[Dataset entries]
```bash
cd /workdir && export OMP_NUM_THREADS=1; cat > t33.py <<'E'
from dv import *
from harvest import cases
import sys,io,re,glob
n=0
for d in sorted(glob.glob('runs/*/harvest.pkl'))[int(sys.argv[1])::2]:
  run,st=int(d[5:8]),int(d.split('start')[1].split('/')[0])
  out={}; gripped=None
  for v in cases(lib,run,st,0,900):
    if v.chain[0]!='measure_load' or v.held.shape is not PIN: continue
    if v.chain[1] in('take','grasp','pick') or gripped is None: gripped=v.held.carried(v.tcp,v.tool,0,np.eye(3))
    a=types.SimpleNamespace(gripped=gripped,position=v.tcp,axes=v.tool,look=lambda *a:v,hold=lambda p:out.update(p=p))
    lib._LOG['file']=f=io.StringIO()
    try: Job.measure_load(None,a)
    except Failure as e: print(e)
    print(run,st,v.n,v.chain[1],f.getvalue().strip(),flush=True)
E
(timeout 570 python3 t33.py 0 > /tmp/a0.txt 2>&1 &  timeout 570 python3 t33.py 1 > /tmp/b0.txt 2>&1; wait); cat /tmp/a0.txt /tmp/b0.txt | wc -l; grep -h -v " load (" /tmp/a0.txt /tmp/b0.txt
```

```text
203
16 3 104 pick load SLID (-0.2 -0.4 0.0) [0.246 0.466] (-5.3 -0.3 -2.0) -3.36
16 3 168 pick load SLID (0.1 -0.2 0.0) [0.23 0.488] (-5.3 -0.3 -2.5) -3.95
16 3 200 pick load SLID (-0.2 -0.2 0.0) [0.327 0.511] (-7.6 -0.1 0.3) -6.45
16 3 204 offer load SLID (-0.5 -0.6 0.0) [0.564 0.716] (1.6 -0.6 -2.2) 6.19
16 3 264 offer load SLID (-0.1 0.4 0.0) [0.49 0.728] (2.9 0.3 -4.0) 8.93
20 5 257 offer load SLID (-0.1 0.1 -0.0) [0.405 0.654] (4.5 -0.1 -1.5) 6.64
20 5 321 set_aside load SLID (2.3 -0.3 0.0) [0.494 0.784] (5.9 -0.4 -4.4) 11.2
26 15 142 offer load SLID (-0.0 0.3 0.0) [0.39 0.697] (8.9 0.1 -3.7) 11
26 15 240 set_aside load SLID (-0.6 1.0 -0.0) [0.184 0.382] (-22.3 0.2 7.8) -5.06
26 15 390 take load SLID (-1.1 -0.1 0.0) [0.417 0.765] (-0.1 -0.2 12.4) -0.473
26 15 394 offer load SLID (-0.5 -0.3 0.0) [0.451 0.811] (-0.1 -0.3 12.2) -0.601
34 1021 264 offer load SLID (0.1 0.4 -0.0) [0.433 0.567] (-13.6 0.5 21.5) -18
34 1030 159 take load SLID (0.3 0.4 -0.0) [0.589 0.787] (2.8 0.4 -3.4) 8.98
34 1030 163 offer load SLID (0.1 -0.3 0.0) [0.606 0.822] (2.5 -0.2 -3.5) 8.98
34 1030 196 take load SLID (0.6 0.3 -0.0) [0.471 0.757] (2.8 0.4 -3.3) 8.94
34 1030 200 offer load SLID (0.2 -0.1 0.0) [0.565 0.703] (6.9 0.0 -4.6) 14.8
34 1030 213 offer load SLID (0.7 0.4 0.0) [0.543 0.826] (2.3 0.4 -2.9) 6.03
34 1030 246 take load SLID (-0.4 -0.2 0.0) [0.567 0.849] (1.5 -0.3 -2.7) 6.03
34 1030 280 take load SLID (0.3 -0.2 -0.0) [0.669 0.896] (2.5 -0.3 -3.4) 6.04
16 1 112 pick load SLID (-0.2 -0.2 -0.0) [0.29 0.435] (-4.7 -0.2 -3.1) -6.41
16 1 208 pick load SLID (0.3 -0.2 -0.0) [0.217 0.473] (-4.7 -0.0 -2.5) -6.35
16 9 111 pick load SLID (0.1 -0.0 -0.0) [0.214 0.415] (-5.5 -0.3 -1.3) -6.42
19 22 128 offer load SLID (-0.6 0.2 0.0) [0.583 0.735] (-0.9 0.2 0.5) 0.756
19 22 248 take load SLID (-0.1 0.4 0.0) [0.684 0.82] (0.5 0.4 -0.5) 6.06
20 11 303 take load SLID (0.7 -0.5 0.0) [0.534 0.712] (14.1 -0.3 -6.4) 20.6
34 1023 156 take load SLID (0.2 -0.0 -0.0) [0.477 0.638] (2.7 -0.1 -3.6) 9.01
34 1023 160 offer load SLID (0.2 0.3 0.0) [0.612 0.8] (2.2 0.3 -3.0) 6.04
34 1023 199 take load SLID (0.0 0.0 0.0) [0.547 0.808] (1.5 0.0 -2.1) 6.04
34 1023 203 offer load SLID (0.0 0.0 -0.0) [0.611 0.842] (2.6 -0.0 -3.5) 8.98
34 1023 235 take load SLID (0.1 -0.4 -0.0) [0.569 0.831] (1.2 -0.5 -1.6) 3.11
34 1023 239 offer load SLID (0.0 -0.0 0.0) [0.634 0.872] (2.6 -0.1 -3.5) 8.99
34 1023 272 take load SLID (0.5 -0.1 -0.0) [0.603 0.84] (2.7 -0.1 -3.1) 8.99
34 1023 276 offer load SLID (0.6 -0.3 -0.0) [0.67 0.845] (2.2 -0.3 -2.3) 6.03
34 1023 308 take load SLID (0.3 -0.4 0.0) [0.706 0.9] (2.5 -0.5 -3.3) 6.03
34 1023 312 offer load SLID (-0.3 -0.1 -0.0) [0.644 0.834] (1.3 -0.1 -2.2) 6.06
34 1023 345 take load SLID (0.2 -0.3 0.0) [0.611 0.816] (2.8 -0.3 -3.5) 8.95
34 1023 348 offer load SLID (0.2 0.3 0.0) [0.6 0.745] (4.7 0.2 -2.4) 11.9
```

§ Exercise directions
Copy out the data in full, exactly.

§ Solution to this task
```bash
cd /workdir && export OMP_NUM_THREADS=1; cat > t33.py <<'E'
from dv import *
from harvest import cases
import sys,io,re,glob
n=0
for d in sorted(glob.glob('runs/*/harvest.pkl'))[int(sys.argv[1])::2]:
  run,st=int(d[5:8]),int(d.split('start')[1].split('/')[0])
  out={}; gripped=None
  for v in cases(lib,run,st,0,900):
    if v.chain[0]!='measure_load' or v.held.shape is not PIN: continue
    if v.chain[1] in('take','grasp','pick') or gripped is None: gripped=v.held.carried(v.tcp,v.tool,0,np.eye(3))
    a=types.SimpleNamespace(gripped=gripped,position=v.tcp,axes=v.tool,look=lambda *a:v,hold=lambda p:out.update(p=p))
    lib._LOG['file']=f=io.StringIO()
    try: Job.measure_load(None,a)
    except Failure as e: print(e)
    print(run,st,v.n,v.chain[1],f.getvalue().strip(),flush=True)
E
(timeout 570 python3 t33.py 0 > /tmp/a0.txt 2>&1 &  timeout 570 python3 t33.py 1 > /tmp/b0.txt 2>&1; wait); cat /tmp/a0.txt /tmp/b0.txt | wc -l; grep -h -v " load (" /tmp/a0.txt /tmp/b0.txt
```

```text
203
16 3 104 pick load SLID (-0.2 -0.4 0.0) [0.246 0.466] (-5.3 -0.3 -2.0) -3.36
16 3 168 pick load SLID (0.1 -0.2 0.0) [0.23 0.488] (-5.3 -0.3 -2.5) -3.95
16 3 200 pick load SLID (-0.2 -0.2 0.0) [0.327 0.511] (-7.6 -0.1 0.3) -6.45
16 3 204 offer load SLID (-0.5 -0.6 0.0) [0.564 0.716] (1.6 -0.6 -2.2) 6.19
16 3 264 offer load SLID (-0.1 0.4 0.0) [0.49 0.728] (2.9 0.3 -4.0) 8.93
20 5 257 offer load SLID (-0.1 0.1 -0.0) [0.405 0.654] (4.5 -0.1 -1.5) 6.64
20 5 321 set_aside load SLID (2.3 -0.3 0.0) [0.494 0.784] (5.9 -0.4 -4.4) 11.2
26 15 142 offer load SLID (-0.0 0.3 0.0) [0.39 0.697] (8.9 0.1 -3.7) 11
26 15 240 set_aside load SLID (-0.6 1.0 -0.0) [0.184 0.382] (-22.3 0.2 7.8) -5.06
26 15 390 take load SLID (-1.1 -0.1 0.0) [0.417 0.765] (-0.1 -0.2 12.4) -0.473
26 15 394 offer load SLID (-0.5 -0.3 0.0) [0.451 0.811] (-0.1 -0.3 12.2) -0.601
34 1021 264 offer load SLID (0.1 0.4 -0.0) [0.433 0.567] (-13.6 0.5 21.5) -18
34 1030 159 take load SLID (0.3 0.4 -0.0) [0.589 0.787] (2.8 0.4 -3.4) 8.98
34 1030 163 offer load SLID (0.1 -0.3 0.0) [0.606 0.822] (2.5 -0.2 -3.5) 8.98
34 1030 196 take load SLID (0.6 0.3 -0.0) [0.471 0.757] (2.8 0.4 -3.3) 8.94
34 1030 200 offer load SLID (0.2 -0.1 0.0) [0.565 0.703] (6.9 0.0 -4.6) 14.8
34 1030 213 offer load SLID (0.7 0.4 0.0) [0.543 0.826] (2.3 0.4 -2.9) 6.03
34 1030 246 take load SLID (-0.4 -0.2 0.0) [0.567 0.849] (1.5 -0.3 -2.7) 6.03
34 1030 280 take load SLID (0.3 -0.2 -0.0) [0.669 0.896] (2.5 -0.3 -3.4) 6.04
16 1 112 pick load SLID (-0.2 -0.2 -0.0) [0.29 0.435] (-4.7 -0.2 -3.1) -6.41
16 1 208 pick load SLID (0.3 -0.2 -0.0) [0.217 0.473] (-4.7 -0.0 -2.5) -6.35
16 9 111 pick load SLID (0.1 -0.0 -0.0) [0.214 0.415] (-5.5 -0.3 -1.3) -6.42
19 22 128 offer load SLID (-0.6 0.2 0.0) [0.583 0.735] (-0.9 0.2 0.5) 0.756
19 22 248 take load SLID (-0.1 0.4 0.0) [0.684 0.82] (0.5 0.4 -0.5) 6.06
20 11 303 take load SLID (0.7 -0.5 0.0) [0.534 0.712] (14.1 -0.3 -6.4) 20.6
34 1023 156 take load SLID (0.2 -0.0 -0.0) [0.477 0.638] (2.7 -0.1 -3.6) 9.01
34 1023 160 offer load SLID (0.2 0.3 0.0) [0.612 0.8] (2.2 0.3 -3.0) 6.04
34 1023 199 take load SLID (0.0 0.0 0.0) [0.547 0.808] (1.5 0.0 -2.1) 6.04
34 1023 203 offer load SLID (0.0 0.0 -0.0) [0.611 0.842] (2.6 -0.0 -3.5) 8.98
34 1023 235 take load SLID (0.1 -0.4 -0.0) [0.569 0.831] (1.2 -0.5 -1.6) 3.11
34 1023 239 offer load SLID (0.0 -0.0 0.0) [0.634 0.872] (2.6 -0.1 -3.5) 8.99
34 1023 272 take load SLID (0.5 -0.1 -0.0) [0.603 0.84] (2.7 -0.1 -3.1) 8.99
34 1023 276 offer load SLID (0.6 -0.3 -0.0) [0.67 0.845] (2.2 -0.3 -2.3) 6.03
34 1023 308 take load SLID (0.3 -0.4 0.0) [0.706 0.9] (2.5 -0.5 -3.3) 6.03
34 1023 312 offer load SLID (-0.3 -0.1 -0.0) [0.644 0.834] (1.3 -0.1 -2.2) 6.06
34 1023 345 take load SLID (0.2 -0.3 0.0) [0.611 0.816] (2.8 -0.3 -3.5) 8.95
34 1023 348 offer load SLID (0.2 0.3 0.0) [0.6 0.745] (4.7 0.2 -2.4) 11.9
```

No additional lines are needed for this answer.